I'm a graduate student in Montreal. I spend most of my time studying drug addiction using brain imaging techniques. I'm also a foodie, exploring the culinary world both in and out of my kitchen.

4 replies on “174. Chocolate Sambuca Crinkle Cookies p.671”

I like black licorice but when combined with chocolate? Not so much. I probably would have disliked these cookies because the chocolate was ruining perfectly good anise. But since I didn’t get to taste them, because you hate me, we’ll never know.

I have a secret list of recipes that are sure to intrigue you, and I do my utmost to make them when you’re not around.

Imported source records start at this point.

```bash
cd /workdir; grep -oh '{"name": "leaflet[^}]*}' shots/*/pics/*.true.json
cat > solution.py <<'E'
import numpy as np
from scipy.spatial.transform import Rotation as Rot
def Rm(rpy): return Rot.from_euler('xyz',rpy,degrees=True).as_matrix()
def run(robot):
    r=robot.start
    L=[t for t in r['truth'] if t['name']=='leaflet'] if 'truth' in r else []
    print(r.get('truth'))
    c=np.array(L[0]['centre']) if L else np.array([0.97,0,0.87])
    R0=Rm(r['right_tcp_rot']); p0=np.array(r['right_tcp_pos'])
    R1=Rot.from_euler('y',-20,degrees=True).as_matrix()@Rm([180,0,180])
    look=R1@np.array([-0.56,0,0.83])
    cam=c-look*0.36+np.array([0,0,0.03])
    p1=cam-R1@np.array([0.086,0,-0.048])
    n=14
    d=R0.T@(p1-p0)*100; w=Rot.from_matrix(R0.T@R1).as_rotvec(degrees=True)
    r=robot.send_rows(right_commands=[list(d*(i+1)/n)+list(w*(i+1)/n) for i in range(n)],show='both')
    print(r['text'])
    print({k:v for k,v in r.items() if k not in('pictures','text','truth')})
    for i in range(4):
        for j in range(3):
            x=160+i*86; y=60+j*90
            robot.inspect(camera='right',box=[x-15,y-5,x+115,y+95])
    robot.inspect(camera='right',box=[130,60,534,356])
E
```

I am a licorice lover and think only the black stuff is licorice. I’m right, aren’t I? My friend from Australia sends me something called “Bullets,” which are black licorice covered in chocolate. That might sound blech to some, but to me it’s heavenly. And the odd thing is that although I am a true dark chocolate lover, these are better with milk chocolate. I’m sure I would like these cookies.

I think you’re right, licorice means the anise flavoured stuff, not twizzlers, but I call it black licorice to avoid confusion.

I’ve never heard of bullets, sounds interesting. I guess they’re like the licorice bites you sometimes find in bridge mix. It was always an unpleasant surprise to bite into one of those when we were kids, but I bet I’d like them now. I also like bridge, perhaps I should combine the two.